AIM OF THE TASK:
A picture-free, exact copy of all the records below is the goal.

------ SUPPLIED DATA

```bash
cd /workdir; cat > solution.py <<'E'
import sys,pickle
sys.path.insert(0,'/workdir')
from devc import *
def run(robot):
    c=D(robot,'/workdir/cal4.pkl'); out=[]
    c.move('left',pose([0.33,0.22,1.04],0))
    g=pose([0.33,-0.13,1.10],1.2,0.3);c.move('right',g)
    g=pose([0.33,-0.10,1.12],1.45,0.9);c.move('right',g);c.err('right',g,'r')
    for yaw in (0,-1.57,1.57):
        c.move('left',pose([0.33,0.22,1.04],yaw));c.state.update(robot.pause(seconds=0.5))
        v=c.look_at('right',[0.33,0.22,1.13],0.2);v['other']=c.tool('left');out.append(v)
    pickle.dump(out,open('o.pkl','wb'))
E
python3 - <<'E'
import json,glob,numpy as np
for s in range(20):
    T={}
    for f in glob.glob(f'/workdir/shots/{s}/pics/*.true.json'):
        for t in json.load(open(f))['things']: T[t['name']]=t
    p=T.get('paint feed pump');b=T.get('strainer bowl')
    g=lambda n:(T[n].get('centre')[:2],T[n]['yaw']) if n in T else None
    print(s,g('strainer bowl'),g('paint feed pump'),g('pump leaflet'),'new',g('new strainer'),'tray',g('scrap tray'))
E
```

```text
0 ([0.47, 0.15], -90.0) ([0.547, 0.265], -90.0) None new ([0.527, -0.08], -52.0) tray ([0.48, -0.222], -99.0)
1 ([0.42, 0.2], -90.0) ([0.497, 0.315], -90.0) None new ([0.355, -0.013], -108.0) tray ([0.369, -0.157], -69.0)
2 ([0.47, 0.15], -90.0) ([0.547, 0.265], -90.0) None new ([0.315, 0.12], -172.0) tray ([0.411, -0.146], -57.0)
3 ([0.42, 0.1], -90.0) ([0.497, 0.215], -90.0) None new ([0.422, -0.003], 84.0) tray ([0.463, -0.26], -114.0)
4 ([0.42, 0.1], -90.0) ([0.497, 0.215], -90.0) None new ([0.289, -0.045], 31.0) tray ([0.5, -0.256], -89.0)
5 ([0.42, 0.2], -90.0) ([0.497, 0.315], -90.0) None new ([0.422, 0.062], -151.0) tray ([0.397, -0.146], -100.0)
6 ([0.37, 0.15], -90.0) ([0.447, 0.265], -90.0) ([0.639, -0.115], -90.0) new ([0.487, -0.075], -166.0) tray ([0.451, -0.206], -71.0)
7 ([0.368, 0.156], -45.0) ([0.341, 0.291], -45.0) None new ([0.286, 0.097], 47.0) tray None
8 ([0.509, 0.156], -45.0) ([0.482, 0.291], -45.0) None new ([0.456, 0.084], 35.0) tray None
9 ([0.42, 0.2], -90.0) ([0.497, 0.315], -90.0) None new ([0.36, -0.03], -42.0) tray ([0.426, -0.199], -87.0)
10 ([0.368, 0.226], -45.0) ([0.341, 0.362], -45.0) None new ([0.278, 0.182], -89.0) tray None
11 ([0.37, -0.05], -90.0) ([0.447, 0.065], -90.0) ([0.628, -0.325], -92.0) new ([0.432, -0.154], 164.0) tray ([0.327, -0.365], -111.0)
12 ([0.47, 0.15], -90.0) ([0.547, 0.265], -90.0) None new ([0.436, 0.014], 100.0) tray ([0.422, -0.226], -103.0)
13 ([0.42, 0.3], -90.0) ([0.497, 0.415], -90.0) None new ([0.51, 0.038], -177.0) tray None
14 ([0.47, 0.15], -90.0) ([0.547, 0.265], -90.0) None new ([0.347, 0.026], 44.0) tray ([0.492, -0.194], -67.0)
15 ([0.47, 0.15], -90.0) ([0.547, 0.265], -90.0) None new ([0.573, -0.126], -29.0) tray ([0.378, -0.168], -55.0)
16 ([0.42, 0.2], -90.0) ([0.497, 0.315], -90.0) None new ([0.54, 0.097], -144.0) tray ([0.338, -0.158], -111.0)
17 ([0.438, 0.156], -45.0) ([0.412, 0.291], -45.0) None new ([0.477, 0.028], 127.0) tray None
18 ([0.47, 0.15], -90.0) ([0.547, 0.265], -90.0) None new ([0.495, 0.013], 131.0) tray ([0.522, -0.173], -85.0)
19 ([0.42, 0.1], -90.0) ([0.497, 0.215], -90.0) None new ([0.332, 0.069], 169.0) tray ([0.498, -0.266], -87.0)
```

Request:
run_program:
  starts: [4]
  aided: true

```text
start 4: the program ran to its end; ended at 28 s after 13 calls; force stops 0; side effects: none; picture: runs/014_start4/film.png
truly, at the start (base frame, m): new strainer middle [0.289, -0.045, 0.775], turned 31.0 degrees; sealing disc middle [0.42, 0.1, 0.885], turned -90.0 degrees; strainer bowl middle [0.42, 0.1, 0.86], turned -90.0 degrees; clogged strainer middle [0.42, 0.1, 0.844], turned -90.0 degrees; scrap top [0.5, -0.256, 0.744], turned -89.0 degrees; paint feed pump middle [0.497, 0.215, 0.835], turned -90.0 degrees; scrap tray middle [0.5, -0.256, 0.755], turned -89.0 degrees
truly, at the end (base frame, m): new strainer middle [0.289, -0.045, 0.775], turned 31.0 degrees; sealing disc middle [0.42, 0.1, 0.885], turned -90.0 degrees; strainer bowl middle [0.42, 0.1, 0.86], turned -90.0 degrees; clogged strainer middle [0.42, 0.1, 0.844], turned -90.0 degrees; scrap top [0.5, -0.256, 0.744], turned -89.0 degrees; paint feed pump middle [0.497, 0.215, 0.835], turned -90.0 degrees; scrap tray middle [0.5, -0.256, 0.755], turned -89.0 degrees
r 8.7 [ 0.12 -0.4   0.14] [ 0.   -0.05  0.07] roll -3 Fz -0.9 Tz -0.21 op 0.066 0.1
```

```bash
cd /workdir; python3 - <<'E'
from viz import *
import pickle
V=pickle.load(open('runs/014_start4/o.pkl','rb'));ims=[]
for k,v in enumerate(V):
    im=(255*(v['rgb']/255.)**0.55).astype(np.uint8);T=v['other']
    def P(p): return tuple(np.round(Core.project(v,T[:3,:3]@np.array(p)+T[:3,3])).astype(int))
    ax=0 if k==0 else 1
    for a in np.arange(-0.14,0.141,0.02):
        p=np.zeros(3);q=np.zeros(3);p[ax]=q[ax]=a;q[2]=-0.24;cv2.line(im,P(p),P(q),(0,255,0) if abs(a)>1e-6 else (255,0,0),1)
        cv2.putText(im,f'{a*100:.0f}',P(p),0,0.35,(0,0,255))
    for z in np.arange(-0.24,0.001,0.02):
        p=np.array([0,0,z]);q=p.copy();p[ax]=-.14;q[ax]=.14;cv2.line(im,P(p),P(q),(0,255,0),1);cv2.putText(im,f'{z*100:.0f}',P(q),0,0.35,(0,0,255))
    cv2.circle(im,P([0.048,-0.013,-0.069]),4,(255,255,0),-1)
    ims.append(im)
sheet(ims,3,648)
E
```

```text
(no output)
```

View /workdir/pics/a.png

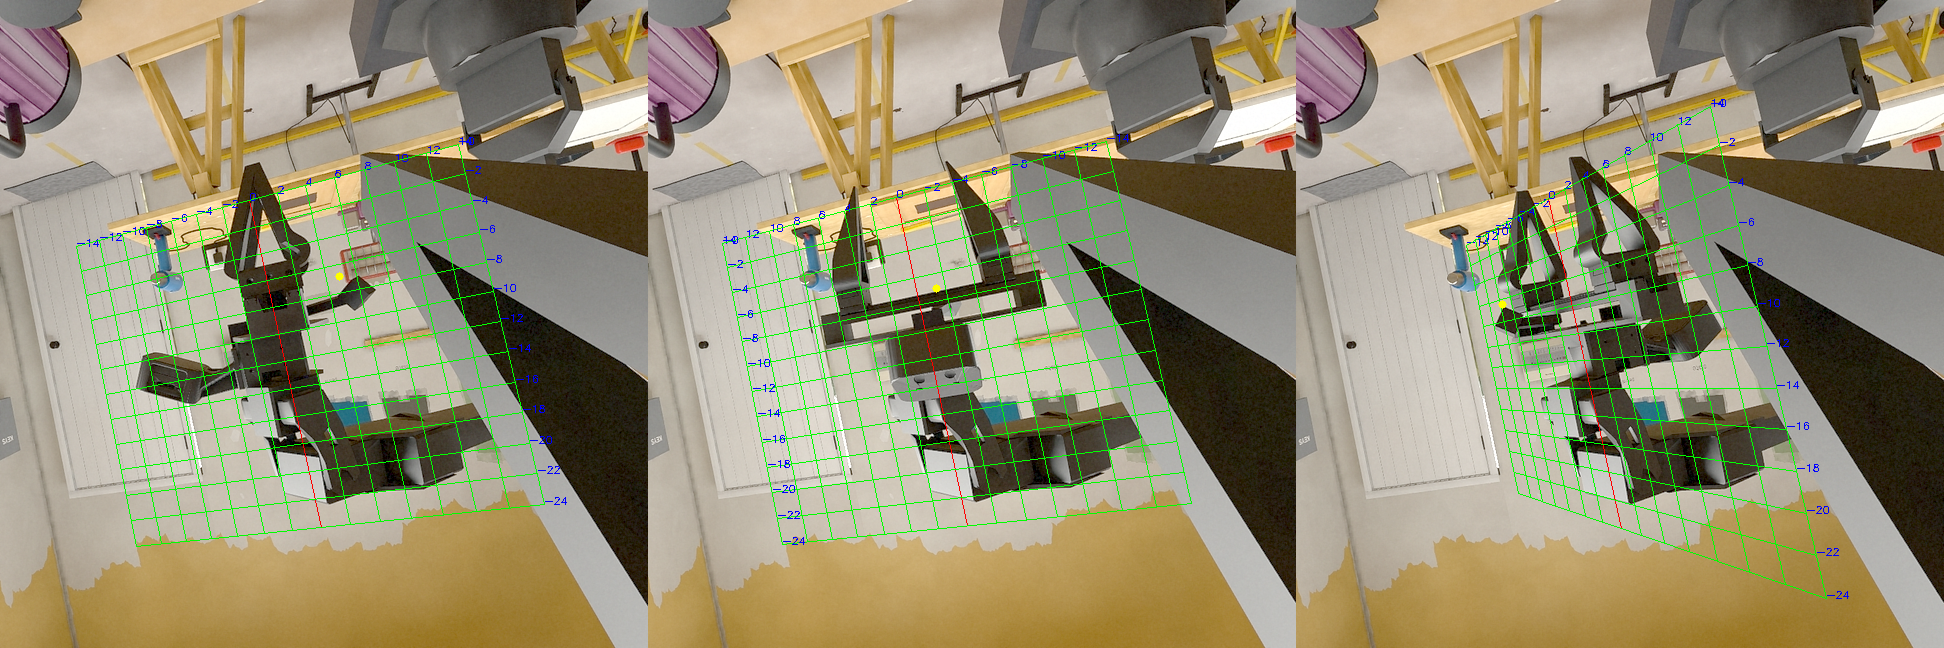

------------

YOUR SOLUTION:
```bash
cd /workdir; cat > solution.py <<'E'
import sys,pickle
sys.path.insert(0,'/workdir')
from devc import *
def run(robot):
    c=D(robot,'/workdir/cal4.pkl'); out=[]
    c.move('left',pose([0.33,0.22,1.04],0))
    g=pose([0.33,-0.13,1.10],1.2,0.3);c.move('right',g)
    g=pose([0.33,-0.10,1.12],1.45,0.9);c.move('right',g);c.err('right',g,'r')
    for yaw in (0,-1.57,1.57):
        c.move('left',pose([0.33,0.22,1.04],yaw));c.state.update(robot.pause(seconds=0.5))
        v=c.look_at('right',[0.33,0.22,1.13],0.2);v['other']=c.tool('left');out.append(v)
    pickle.dump(out,open('o.pkl','wb'))
E
python3 - <<'E'
import json,glob,numpy as np
for s in range(20):
    T={}
    for f in glob.glob(f'/workdir/shots/{s}/pics/*.true.json'):
        for t in json.load(open(f))['things']: T[t['name']]=t
    p=T.get('paint feed pump');b=T.get('strainer bowl')
    g=lambda n:(T[n].get('centre')[:2],T[n]['yaw']) if n in T else None
    print(s,g('strainer bowl'),g('paint feed pump'),g('pump leaflet'),'new',g('new strainer'),'tray',g('scrap tray'))
E
```

```text
0 ([0.47, 0.15], -90.0) ([0.547, 0.265], -90.0) None new ([0.527, -0.08], -52.0) tray ([0.48, -0.222], -99.0)
1 ([0.42, 0.2], -90.0) ([0.497, 0.315], -90.0) None new ([0.355, -0.013], -108.0) tray ([0.369, -0.157], -69.0)
2 ([0.47, 0.15], -90.0) ([0.547, 0.265], -90.0) None new ([0.315, 0.12], -172.0) tray ([0.411, -0.146], -57.0)
3 ([0.42, 0.1], -90.0) ([0.497, 0.215], -90.0) None new ([0.422, -0.003], 84.0) tray ([0.463, -0.26], -114.0)
4 ([0.42, 0.1], -90.0) ([0.497, 0.215], -90.0) None new ([0.289, -0.045], 31.0) tray ([0.5, -0.256], -89.0)
5 ([0.42, 0.2], -90.0) ([0.497, 0.315], -90.0) None new ([0.422, 0.062], -151.0) tray ([0.397, -0.146], -100.0)
6 ([0.37, 0.15], -90.0) ([0.447, 0.265], -90.0) ([0.639, -0.115], -90.0) new ([0.487, -0.075], -166.0) tray ([0.451, -0.206], -71.0)
7 ([0.368, 0.156], -45.0) ([0.341, 0.291], -45.0) None new ([0.286, 0.097], 47.0) tray None
8 ([0.509, 0.156], -45.0) ([0.482, 0.291], -45.0) None new ([0.456, 0.084], 35.0) tray None
9 ([0.42, 0.2], -90.0) ([0.497, 0.315], -90.0) None new ([0.36, -0.03], -42.0) tray ([0.426, -0.199], -87.0)
10 ([0.368, 0.226], -45.0) ([0.341, 0.362], -45.0) None new ([0.278, 0.182], -89.0) tray None
11 ([0.37, -0.05], -90.0) ([0.447, 0.065], -90.0) ([0.628, -0.325], -92.0) new ([0.432, -0.154], 164.0) tray ([0.327, -0.365], -111.0)
12 ([0.47, 0.15], -90.0) ([0.547, 0.265], -90.0) None new ([0.436, 0.014], 100.0) tray ([0.422, -0.226], -103.0)
13 ([0.42, 0.3], -90.0) ([0.497, 0.415], -90.0) None new ([0.51, 0.038], -177.0) tray None
14 ([0.47, 0.15], -90.0) ([0.547, 0.265], -90.0) None new ([0.347, 0.026], 44.0) tray ([0.492, -0.194], -67.0)
15 ([0.47, 0.15], -90.0) ([0.547, 0.265], -90.0) None new ([0.573, -0.126], -29.0) tray ([0.378, -0.168], -55.0)
16 ([0.42, 0.2], -90.0) ([0.497, 0.315], -90.0) None new ([0.54, 0.097], -144.0) tray ([0.338, -0.158], -111.0)
17 ([0.438, 0.156], -45.0) ([0.412, 0.291], -45.0) None new ([0.477, 0.028], 127.0) tray None
18 ([0.47, 0.15], -90.0) ([0.547, 0.265], -90.0) None new ([0.495, 0.013], 131.0) tray ([0.522, -0.173], -85.0)
19 ([0.42, 0.1], -90.0) ([0.497, 0.215], -90.0) None new ([0.332, 0.069], 169.0) tray ([0.498, -0.266], -87.0)
```

Request:
run_program:
  starts: [4]
  aided: true

```text
start 4: the program ran to its end; ended at 28 s after 13 calls; force stops 0; side effects: none; picture: runs/014_start4/film.png
truly, at the start (base frame, m): new strainer middle [0.289, -0.045, 0.775], turned 31.0 degrees; sealing disc middle [0.42, 0.1, 0.885], turned -90.0 degrees; strainer bowl middle [0.42, 0.1, 0.86], turned -90.0 degrees; clogged strainer middle [0.42, 0.1, 0.844], turned -90.0 degrees; scrap top [0.5, -0.256, 0.744], turned -89.0 degrees; paint feed pump middle [0.497, 0.215, 0.835], turned -90.0 degrees; scrap tray middle [0.5, -0.256, 0.755], turned -89.0 degrees
truly, at the end (base frame, m): new strainer middle [0.289, -0.045, 0.775], turned 31.0 degrees; sealing disc middle [0.42, 0.1, 0.885], turned -90.0 degrees; strainer bowl middle [0.42, 0.1, 0.86], turned -90.0 degrees; clogged strainer middle [0.42, 0.1, 0.844], turned -90.0 degrees; scrap top [0.5, -0.256, 0.744], turned -89.0 degrees; paint feed pump middle [0.497, 0.215, 0.835], turned -90.0 degrees; scrap tray middle [0.5, -0.256, 0.755], turned -89.0 degrees
r 8.7 [ 0.12 -0.4   0.14] [ 0.   -0.05  0.07] roll -3 Fz -0.9 Tz -0.21 op 0.066 0.1
```

```bash
cd /workdir; python3 - <<'E'
from viz import *
import pickle
V=pickle.load(open('runs/014_start4/o.pkl','rb'));ims=[]
for k,v in enumerate(V):
    im=(255*(v['rgb']/255.)**0.55).astype(np.uint8);T=v['other']
    def P(p): return tuple(np.round(Core.project(v,T[:3,:3]@np.array(p)+T[:3,3])).astype(int))
    ax=0 if k==0 else 1
    for a in np.arange(-0.14,0.141,0.02):
        p=np.zeros(3);q=np.zeros(3);p[ax]=q[ax]=a;q[2]=-0.24;cv2.line(im,P(p),P(q),(0,255,0) if abs(a)>1e-6 else (255,0,0),1)
        cv2.putText(im,f'{a*100:.0f}',P(p),0,0.35,(0,0,255))
    for z in np.arange(-0.24,0.001,0.02):
        p=np.array([0,0,z]);q=p.copy();p[ax]=-.14;q[ax]=.14;cv2.line(im,P(p),P(q),(0,255,0),1);cv2.putText(im,f'{z*100:.0f}',P(q),0,0.35,(0,0,255))
    cv2.circle(im,P([0.048,-0.013,-0.069]),4,(255,255,0),-1)
    ims.append(im)
sheet(ims,3,648)
E
```

```text
(no output)
```

View /workdir/pics/a.png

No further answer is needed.